At 20, Karie married her boyfriend, Cleve, a Marine. In 2006, several months after the couple eloped, Cleve suffered injuries from an IED in Iraq, leaving him with PTSD, a traumatic brain injury, and an amputated leg at 21.

Karie immediately took the full-time role of caregiver for her husband while he slipped into an addiction to his prescription opioids. Young and alone, she faced having to navigate the medical system and the Veterans Administration, all while receiving no support around her husband's debilitating addiction. Four years later, Cleve overdosed and died.

In Alive Day, Karie tells her story with an intensity and beauty. Informed by searing first-hand experience and raw emotion, she details her experience while giving us a wide view of the under-told, overlooked tolls faced by our military and their loved ones: grief, loss, the burdens of caregiving, the lack of any true care system, the stigmas surrounding addiction. Her words are a must-read.

And while Karie's pages plunge into the dark, they also radiate light—leaving us with a tangible sense of fortitude, commitment, and an enduring legacy of love. 

A CONVERSATION WITH KARIE FUGETT

The story of your late husband, Cleve, is devastating and not an anomaly, as so many veterans face traumatic injuries, PTSD, and addiction. What do you wish more people were aware of?

People don't realize how big of a care gap there is that family members and nonprofits fill in. The things that happened in the book were about a decade ago, so many things have changed since. The VA still has a long way to go, but it has made improvements. But right now, my concern is with some of the cuts talked about—VA cuts, for example. I am afraid of us backsliding into that because my experience was that while nonprofits and family members were filling in those care gaps, they weren't prepared for it. And the people who end up suffering are the veterans and then, of course, the family members because they also don't get the support they need.

We see veterans on the news who are positive and patriotic and trying to stay optimistic. We say, 'Thank you for your service' and 'Support our troops,' but a lot of it is performative. People don't know what veterans and their families are really going through or what they actually need.

You write, "There was an unspoken expectation that caregivers were supposed to keep their family members on track." Your story highlights the heavy toll caregivers take on.

Yes, and we were so young. Many of us didn't even have kids, so we didn't even have the experience of parenting yet. We were fresh out of high school, for the most part, and overnight— literally overnight—thrown into this role of caregiver that we didn't ask for. We were willing to accept it, but there was no instruction manual, no guidance, no therapy—just a lot of pressure and expectation.

When I think about how I felt back then, it was scary. I felt very much responsible for his life. I thought it would be my fault if anything happened to him. So, when he inevitably did pass away, that was something I had to grapple with.

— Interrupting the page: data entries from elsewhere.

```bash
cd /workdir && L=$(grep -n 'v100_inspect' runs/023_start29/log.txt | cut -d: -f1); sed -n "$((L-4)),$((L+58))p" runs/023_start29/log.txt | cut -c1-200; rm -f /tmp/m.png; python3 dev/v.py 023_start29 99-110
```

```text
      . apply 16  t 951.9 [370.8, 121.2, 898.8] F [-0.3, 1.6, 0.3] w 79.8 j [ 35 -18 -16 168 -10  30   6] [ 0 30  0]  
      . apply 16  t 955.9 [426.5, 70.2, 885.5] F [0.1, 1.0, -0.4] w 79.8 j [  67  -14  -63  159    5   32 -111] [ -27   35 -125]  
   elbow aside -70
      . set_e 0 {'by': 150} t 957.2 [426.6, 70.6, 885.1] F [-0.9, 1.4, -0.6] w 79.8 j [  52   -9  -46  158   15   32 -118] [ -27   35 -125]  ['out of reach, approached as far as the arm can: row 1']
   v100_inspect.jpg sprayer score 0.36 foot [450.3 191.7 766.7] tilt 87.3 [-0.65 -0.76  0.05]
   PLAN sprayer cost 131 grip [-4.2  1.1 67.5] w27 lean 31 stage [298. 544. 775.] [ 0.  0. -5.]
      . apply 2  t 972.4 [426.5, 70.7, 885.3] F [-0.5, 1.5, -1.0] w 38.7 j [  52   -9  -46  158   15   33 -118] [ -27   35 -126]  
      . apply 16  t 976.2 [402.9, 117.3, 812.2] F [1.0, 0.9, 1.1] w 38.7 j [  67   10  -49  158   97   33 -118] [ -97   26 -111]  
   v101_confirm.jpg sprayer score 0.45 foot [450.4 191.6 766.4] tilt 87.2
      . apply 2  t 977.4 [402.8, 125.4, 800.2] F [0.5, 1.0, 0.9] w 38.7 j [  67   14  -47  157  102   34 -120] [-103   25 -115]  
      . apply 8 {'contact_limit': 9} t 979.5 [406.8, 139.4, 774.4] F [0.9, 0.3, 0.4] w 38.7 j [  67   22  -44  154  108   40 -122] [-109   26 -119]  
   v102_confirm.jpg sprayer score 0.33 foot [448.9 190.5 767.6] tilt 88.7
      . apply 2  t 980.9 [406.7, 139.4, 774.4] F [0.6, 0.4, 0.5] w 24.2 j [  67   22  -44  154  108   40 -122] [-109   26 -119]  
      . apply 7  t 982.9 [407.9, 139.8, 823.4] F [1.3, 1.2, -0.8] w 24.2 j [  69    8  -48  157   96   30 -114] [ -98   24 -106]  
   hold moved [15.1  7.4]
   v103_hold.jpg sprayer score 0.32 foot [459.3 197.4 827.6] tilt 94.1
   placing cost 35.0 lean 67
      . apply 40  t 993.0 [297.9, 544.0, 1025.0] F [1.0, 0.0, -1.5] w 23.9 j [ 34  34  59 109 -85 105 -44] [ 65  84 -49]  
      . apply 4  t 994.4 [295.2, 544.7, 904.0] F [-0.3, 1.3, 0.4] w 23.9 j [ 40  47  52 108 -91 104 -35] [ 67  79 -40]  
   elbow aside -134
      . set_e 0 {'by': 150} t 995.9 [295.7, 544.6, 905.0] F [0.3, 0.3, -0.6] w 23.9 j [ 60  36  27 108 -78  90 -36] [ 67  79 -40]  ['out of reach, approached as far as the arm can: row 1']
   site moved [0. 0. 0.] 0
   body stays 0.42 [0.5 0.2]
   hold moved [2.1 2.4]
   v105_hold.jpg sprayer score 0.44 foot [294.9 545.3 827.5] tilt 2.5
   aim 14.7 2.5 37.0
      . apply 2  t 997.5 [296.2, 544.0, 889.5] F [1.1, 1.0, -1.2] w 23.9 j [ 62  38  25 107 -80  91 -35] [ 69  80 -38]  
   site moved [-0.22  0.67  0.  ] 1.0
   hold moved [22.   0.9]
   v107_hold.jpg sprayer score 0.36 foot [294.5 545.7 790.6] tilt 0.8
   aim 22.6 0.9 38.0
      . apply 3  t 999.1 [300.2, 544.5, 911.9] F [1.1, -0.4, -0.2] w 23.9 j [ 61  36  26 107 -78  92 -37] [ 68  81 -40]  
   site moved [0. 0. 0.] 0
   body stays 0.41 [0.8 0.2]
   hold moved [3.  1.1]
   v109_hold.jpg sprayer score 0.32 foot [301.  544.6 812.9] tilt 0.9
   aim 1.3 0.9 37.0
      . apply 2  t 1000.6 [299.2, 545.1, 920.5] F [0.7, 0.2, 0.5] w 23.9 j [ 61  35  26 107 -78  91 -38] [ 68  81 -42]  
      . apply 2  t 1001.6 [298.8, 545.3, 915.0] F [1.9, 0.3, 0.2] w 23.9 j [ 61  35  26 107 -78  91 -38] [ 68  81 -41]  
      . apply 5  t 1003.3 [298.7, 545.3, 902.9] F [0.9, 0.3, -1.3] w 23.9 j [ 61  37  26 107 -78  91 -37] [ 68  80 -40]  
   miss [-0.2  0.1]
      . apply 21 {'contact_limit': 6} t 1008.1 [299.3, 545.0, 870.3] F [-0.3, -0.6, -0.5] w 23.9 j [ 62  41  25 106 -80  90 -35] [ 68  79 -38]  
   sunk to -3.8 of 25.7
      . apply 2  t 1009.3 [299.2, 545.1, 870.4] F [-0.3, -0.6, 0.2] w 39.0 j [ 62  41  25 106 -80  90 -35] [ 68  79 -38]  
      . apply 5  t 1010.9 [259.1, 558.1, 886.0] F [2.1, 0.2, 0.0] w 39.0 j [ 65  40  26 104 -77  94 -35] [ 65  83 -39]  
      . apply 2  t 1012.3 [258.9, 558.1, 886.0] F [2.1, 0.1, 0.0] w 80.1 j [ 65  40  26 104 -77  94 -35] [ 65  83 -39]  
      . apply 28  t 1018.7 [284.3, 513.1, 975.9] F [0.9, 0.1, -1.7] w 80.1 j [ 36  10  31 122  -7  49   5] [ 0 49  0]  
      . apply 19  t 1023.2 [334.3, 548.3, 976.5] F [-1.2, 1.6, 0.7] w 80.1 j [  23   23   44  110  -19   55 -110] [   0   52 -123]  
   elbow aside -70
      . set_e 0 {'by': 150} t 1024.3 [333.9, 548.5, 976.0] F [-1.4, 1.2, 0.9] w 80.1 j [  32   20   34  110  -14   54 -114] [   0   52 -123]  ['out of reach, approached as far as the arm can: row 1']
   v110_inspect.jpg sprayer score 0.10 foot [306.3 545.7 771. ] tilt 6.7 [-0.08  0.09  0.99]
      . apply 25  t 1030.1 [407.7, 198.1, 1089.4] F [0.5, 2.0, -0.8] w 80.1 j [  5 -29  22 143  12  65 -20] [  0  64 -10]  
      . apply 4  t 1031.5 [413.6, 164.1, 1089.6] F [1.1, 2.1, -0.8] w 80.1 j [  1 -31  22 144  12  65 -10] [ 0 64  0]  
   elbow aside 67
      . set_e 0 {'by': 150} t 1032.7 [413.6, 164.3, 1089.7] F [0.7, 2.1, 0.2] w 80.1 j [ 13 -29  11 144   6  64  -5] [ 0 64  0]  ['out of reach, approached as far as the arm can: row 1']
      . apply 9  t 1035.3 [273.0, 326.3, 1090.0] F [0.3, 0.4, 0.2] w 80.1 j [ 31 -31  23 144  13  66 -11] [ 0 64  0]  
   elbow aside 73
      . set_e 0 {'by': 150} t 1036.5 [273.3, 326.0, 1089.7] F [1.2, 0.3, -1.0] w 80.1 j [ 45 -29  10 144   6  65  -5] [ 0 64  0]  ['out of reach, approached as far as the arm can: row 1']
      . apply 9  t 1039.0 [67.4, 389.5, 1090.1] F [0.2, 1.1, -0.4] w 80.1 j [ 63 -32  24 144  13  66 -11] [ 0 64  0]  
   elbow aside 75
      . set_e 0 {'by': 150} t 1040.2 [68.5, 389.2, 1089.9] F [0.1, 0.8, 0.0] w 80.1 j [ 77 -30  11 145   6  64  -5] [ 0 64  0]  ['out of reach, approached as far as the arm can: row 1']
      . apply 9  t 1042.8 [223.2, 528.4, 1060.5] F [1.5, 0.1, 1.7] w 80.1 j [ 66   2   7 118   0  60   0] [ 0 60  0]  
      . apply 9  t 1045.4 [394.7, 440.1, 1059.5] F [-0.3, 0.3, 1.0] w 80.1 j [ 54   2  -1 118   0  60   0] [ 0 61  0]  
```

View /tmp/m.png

Cleve faced a lot of shame as he went through his addiction, which we see in our society with suffering veterans and people at large experiencing addiction. What do we need from our administration and society to break down these barriers and destigmatize addiction?

All I can go off is my experience; I'm not an expert. But I do know that when it comes to addiction, one of the main reasons so many people die is because of isolation. If someone were with them or could talk about what they were going through and let someone know, 'I'm using today' or 'I'm afraid today,' so many lives could be saved. But in this country, in the military, we've created an environment where that isn't possible. People have to do things in isolation to protect their jobs and reputations. But it's that isolation that ends up killing them in the end. And what I mean by that is if someone is overdosing but someone is near them or with them, they can save their life. If someone is overdosing and no one is with them, they are going to die.

A huge part of the problem is how we think addiction is morally corrupt, like there's something wrong with that person versus it being an illness that needs to be treated like anything else.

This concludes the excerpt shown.